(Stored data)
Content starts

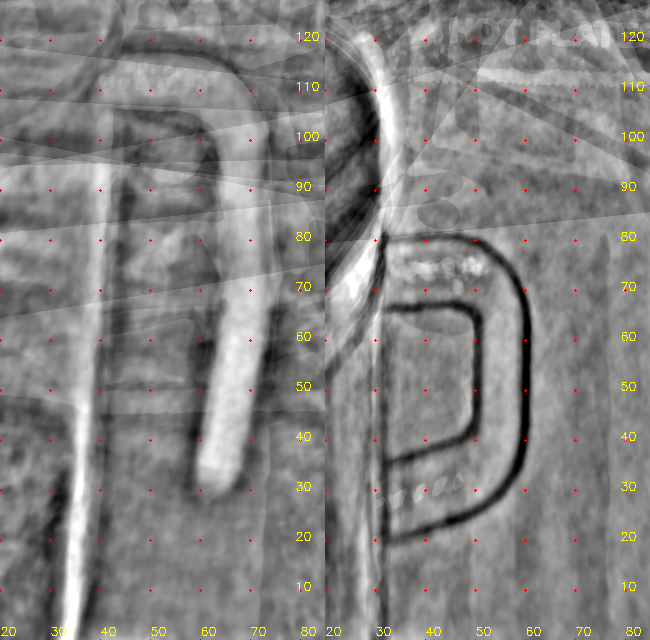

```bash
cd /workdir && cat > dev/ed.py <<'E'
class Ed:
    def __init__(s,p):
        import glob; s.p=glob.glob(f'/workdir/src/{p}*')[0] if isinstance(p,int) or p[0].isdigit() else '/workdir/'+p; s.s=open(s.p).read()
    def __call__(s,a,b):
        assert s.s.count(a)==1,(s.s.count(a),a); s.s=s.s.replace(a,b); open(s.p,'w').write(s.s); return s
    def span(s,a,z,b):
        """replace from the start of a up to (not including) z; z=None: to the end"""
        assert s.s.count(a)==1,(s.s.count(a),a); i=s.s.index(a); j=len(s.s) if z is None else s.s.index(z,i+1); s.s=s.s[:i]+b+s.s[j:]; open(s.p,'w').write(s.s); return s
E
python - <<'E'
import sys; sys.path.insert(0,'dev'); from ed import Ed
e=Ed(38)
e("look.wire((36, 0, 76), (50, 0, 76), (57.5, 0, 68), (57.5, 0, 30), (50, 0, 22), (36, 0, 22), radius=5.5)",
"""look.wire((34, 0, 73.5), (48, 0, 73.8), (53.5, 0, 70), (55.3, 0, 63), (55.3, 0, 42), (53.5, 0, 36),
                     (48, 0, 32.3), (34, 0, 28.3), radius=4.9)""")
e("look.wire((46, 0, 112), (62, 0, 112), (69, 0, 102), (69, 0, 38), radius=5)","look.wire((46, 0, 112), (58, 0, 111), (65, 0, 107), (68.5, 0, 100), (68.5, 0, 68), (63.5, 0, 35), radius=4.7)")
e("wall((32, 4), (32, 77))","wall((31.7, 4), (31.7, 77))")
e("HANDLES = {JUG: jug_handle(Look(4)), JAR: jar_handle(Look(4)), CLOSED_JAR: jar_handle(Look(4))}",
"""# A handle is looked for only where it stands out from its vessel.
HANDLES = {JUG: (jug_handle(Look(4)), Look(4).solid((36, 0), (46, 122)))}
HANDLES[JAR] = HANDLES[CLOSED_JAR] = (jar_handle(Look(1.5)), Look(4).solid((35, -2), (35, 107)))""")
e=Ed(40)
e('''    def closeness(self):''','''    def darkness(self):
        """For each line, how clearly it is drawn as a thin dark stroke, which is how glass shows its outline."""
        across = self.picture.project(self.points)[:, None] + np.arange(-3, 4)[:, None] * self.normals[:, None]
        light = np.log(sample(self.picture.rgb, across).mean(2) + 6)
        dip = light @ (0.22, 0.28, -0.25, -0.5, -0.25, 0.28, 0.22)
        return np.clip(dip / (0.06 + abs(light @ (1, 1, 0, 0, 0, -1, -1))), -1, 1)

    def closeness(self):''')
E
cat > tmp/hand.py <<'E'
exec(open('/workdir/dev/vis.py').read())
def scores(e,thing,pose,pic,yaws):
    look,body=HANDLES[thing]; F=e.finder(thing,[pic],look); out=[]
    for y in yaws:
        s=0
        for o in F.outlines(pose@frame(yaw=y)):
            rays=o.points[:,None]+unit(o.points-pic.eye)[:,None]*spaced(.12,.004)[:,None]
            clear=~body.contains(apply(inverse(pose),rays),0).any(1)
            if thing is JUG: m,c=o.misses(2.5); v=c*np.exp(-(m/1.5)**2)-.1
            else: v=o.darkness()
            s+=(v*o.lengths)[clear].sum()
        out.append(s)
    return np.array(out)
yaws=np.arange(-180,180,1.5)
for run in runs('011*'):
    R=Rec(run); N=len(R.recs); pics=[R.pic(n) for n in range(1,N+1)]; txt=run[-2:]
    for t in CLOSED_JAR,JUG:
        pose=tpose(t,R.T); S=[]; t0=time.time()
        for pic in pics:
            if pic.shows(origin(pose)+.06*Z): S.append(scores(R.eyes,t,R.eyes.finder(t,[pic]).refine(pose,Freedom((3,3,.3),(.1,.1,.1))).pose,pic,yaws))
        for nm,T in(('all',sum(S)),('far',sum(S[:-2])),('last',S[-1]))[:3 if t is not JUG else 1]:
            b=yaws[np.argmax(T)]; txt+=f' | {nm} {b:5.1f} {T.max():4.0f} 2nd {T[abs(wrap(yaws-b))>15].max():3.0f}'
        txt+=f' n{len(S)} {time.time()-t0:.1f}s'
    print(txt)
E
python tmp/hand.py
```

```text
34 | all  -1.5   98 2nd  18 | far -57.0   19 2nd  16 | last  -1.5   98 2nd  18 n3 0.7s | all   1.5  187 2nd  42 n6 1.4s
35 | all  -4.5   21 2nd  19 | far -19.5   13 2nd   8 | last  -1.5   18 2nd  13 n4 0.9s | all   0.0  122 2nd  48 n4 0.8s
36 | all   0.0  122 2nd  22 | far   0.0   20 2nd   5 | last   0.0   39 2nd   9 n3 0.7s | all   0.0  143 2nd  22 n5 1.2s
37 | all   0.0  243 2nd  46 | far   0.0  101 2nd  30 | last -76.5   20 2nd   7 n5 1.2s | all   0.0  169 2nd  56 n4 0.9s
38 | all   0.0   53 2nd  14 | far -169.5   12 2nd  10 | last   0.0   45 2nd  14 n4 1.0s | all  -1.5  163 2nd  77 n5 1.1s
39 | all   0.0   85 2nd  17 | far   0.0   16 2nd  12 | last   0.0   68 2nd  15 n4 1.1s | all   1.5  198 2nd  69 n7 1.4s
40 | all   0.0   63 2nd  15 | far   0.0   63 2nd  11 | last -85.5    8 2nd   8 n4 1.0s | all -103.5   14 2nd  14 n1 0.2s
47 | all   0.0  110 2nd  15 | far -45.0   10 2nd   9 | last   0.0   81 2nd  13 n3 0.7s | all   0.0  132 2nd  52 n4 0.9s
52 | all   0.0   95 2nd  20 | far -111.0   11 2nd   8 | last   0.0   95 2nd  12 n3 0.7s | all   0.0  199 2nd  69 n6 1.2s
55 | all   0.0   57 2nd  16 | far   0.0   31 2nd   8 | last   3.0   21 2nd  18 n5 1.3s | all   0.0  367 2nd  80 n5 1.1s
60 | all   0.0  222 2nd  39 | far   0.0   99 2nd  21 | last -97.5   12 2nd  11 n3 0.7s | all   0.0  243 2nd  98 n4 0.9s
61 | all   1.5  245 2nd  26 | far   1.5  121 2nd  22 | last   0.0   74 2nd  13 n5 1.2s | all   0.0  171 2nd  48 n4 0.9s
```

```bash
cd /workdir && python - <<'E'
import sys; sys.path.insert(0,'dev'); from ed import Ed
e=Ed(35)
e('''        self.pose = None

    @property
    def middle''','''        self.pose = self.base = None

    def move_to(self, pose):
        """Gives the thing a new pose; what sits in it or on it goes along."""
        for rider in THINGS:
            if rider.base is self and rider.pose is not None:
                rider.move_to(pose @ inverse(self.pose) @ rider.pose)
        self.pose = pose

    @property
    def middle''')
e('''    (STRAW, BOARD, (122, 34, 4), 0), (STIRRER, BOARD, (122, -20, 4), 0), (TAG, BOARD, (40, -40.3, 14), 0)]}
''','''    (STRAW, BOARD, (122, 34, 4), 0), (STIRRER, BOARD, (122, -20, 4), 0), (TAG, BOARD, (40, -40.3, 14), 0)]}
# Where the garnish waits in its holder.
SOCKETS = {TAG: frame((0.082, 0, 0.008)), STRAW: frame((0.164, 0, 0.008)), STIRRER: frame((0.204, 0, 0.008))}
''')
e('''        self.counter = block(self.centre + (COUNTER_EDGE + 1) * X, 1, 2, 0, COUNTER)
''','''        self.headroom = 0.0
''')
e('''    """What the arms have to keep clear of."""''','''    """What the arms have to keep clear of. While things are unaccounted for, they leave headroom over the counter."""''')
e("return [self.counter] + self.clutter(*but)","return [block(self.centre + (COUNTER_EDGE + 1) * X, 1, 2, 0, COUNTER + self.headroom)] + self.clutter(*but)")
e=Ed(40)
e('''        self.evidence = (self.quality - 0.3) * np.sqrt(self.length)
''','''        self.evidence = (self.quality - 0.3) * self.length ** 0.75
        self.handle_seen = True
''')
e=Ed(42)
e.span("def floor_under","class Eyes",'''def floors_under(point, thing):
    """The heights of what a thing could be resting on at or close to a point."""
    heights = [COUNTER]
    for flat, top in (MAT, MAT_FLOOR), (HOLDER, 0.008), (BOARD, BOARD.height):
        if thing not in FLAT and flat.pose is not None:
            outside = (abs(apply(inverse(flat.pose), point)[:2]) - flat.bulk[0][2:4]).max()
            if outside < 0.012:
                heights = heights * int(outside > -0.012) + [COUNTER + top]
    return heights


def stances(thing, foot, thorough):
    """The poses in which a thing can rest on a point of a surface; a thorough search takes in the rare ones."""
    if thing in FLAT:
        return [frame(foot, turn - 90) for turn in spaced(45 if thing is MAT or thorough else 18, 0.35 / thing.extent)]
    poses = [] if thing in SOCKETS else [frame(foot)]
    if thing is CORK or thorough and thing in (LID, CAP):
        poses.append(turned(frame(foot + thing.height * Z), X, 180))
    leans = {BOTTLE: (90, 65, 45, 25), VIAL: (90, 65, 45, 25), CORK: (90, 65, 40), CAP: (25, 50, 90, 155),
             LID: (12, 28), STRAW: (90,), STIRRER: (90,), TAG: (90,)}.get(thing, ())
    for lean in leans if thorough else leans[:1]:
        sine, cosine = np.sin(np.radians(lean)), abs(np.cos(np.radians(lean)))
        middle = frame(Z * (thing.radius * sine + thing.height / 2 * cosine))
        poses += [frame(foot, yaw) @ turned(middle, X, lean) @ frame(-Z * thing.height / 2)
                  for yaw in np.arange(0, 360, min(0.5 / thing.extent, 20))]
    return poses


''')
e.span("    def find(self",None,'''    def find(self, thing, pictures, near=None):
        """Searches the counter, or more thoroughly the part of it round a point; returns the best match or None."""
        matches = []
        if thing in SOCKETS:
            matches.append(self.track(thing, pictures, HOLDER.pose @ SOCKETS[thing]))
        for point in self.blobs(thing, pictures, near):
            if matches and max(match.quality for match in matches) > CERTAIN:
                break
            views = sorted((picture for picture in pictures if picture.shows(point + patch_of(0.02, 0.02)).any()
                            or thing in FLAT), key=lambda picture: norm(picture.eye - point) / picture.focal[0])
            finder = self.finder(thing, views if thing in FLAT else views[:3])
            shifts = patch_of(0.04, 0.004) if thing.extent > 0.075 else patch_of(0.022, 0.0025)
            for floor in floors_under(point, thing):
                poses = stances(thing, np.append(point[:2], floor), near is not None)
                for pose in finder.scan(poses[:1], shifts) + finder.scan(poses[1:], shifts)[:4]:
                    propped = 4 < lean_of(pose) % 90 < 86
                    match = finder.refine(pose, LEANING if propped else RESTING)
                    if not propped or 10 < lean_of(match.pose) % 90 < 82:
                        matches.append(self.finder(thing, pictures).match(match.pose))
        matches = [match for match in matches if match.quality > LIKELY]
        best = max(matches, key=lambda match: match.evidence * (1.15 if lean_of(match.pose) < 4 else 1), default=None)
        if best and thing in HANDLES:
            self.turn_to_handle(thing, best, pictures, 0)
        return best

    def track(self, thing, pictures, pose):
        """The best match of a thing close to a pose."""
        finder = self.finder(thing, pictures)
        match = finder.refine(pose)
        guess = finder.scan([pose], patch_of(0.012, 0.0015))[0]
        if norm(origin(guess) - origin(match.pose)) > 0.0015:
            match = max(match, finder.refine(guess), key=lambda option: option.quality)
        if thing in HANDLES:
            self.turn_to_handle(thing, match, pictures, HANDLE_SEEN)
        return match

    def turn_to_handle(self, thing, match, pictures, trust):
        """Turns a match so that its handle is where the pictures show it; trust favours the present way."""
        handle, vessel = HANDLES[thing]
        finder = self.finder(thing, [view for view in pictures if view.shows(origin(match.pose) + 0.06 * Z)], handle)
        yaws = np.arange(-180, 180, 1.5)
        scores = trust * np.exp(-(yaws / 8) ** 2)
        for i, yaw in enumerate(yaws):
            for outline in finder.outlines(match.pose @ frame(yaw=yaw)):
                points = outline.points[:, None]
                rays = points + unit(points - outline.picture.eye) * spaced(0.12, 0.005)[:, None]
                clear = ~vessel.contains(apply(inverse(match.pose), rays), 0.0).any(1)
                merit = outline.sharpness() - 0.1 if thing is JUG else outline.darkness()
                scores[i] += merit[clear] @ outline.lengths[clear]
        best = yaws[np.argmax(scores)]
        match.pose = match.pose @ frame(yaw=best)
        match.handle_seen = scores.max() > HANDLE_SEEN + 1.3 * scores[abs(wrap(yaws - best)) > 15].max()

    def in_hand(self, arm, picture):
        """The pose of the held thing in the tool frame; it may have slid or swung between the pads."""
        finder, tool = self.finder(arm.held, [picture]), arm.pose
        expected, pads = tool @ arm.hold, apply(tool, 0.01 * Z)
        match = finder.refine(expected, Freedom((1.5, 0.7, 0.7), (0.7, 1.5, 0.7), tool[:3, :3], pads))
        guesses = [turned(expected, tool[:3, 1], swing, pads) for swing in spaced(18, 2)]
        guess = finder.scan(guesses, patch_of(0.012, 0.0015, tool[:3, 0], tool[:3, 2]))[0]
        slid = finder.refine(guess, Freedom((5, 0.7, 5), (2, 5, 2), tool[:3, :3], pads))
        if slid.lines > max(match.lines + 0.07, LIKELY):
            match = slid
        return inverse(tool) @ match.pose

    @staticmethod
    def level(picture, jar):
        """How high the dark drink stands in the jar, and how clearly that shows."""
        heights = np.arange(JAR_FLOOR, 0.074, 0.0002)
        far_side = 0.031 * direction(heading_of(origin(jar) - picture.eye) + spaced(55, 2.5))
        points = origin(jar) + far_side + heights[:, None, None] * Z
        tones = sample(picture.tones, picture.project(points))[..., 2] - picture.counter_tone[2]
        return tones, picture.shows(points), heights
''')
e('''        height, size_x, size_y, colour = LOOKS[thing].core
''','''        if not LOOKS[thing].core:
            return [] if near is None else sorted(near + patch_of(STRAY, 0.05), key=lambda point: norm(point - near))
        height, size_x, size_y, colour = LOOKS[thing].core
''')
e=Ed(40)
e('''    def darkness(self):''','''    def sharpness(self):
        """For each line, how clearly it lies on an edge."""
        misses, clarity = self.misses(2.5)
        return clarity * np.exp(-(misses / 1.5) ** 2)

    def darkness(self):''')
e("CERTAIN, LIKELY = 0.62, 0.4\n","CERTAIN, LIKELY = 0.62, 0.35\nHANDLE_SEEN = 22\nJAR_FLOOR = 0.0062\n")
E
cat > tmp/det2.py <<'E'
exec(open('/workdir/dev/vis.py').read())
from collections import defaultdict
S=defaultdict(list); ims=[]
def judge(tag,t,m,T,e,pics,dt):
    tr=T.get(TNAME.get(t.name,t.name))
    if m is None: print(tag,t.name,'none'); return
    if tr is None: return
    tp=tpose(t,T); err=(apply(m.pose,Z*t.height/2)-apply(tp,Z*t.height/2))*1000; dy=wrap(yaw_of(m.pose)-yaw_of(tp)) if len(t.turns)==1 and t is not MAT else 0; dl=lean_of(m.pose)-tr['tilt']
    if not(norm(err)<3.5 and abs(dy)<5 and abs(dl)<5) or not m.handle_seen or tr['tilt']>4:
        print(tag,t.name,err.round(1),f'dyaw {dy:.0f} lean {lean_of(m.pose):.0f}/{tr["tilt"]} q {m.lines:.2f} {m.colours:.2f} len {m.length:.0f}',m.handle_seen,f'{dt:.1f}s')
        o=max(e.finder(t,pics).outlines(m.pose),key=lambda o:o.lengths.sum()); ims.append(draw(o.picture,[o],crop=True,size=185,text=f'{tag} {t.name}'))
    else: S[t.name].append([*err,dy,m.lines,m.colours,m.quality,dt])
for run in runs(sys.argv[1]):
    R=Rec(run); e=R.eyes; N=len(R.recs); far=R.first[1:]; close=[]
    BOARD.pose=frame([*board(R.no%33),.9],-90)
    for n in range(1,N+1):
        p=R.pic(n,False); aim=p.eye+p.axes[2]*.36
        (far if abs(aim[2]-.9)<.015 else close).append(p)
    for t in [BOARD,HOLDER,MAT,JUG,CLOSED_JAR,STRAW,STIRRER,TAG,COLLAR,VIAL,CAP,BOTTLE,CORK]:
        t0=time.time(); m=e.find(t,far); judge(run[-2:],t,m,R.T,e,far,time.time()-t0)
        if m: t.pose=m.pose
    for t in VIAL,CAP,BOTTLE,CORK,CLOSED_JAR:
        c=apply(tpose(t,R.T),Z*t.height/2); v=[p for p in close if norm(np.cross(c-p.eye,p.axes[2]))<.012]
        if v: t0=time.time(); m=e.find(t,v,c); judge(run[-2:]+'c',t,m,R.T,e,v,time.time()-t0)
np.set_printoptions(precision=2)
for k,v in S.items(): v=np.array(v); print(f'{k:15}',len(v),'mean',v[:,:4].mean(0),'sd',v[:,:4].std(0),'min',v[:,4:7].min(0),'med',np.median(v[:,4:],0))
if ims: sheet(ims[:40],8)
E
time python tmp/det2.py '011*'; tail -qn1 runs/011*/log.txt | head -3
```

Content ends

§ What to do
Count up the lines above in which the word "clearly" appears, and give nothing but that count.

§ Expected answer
3